La création du C.F.C.M. voici deux ans avait marqué un grand espoir : au même titre que les autres cultes, l’islam allait enfin avoir une structure représentative, présente sur tout le territoire à travers les Conseils régionaux du culte musulman. Saluant les efforts de Nicolas Sarkozy, Xavier Ternissien ouvrait un article par cette phrase : « Il y a du Napoléon dans cet homme-là. », Alain Duhamel avait parlé de « prouesse », l’énergie et l’engagement du ministre étant salués par tous.

Deux ans après, il faut bien le constater, les espoirs qui avaient été mis dans la création de ces structures sont généralement déçus. Ils sont déçus car seuls les musulmans ont « joué le jeu », ils ont cru qu’une structure représentative, quelles que soient les réserves que l’on puisse faire sur sa représentativité, pourrait être l’interlocuteur légitime des pouvoirs publics.
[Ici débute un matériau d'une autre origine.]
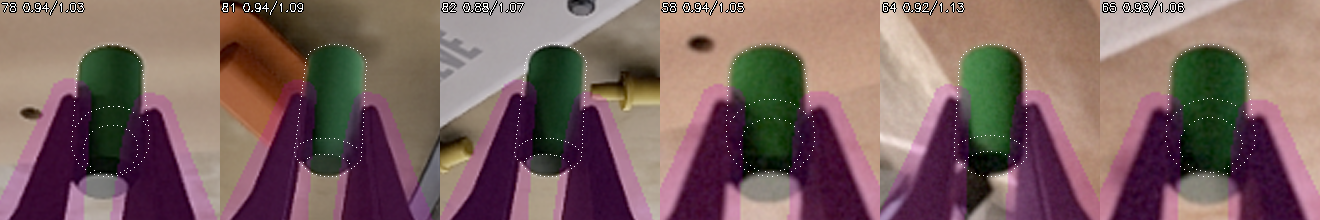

Ils ont cru que les manifestations organisées en faveur des otages français en Irak seraient une preuve de leur intégration à la République, ils ont cru… la liste serait trop longue.

Face à cette espérance, quelle a été la réaction des pouvoirs publics ? Il convient de distinguer ici le national du local. A Paris, le C.F.C.M. et ses membres sont effectivement les interlocuteurs du gouvernement, du ministre de l’Intérieur et de son cabinet. Il aurait été légitime de penser qu’au niveau local, les choses aillent de même. Est-ce bien le cas ? Rien n’est moins sûr.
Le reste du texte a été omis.